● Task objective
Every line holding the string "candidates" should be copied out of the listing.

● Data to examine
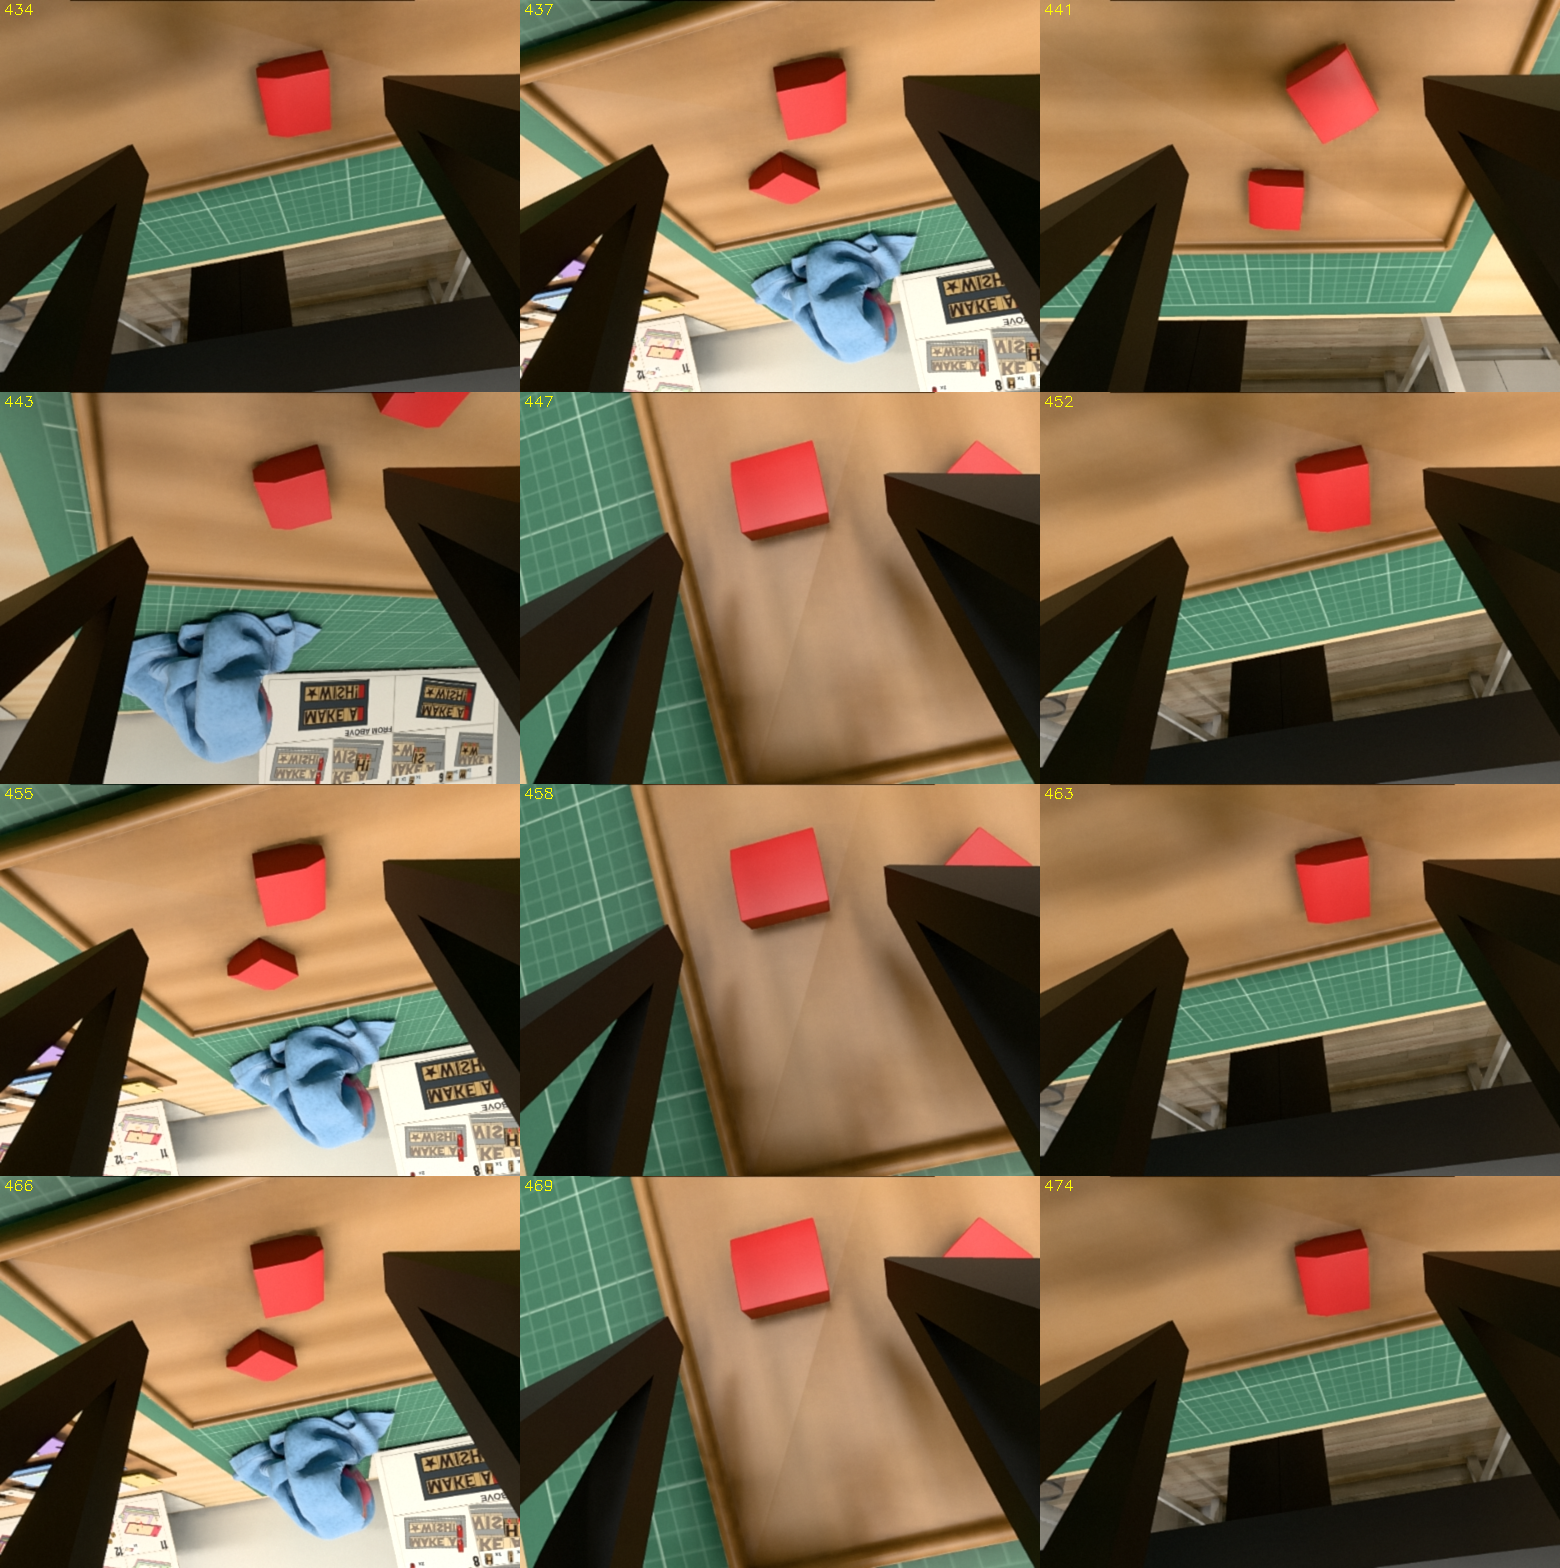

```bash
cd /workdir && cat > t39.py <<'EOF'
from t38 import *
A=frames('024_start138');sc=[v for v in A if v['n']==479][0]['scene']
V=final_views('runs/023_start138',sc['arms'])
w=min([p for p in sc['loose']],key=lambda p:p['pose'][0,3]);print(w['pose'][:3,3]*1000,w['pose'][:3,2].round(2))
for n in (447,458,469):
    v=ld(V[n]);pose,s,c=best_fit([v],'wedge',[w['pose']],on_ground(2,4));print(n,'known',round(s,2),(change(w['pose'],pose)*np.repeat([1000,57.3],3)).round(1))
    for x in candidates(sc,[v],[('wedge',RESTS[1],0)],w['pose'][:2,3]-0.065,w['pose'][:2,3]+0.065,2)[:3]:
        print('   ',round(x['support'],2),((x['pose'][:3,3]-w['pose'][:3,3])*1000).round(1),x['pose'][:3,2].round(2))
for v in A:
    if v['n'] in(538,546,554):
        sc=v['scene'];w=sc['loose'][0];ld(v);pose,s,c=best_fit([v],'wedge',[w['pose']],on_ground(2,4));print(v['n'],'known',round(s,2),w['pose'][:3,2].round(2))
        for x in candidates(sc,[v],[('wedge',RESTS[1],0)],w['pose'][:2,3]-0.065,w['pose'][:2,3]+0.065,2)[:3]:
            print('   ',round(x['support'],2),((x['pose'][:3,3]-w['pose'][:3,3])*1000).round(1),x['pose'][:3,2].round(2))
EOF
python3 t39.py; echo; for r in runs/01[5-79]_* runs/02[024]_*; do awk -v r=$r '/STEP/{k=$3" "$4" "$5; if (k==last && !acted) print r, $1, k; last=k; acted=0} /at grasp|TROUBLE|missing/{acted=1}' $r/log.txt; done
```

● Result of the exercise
    for x in candidates(sc,[v],[('wedge',RESTS[1],0)],w['pose'][:2,3]-0.065,w['pose'][:2,3]+0.065,2)[:3]:
        for x in candidates(sc,[v],[('wedge',RESTS[1],0)],w['pose'][:2,3]-0.065,w['pose'][:2,3]+0.065,2)[:3]:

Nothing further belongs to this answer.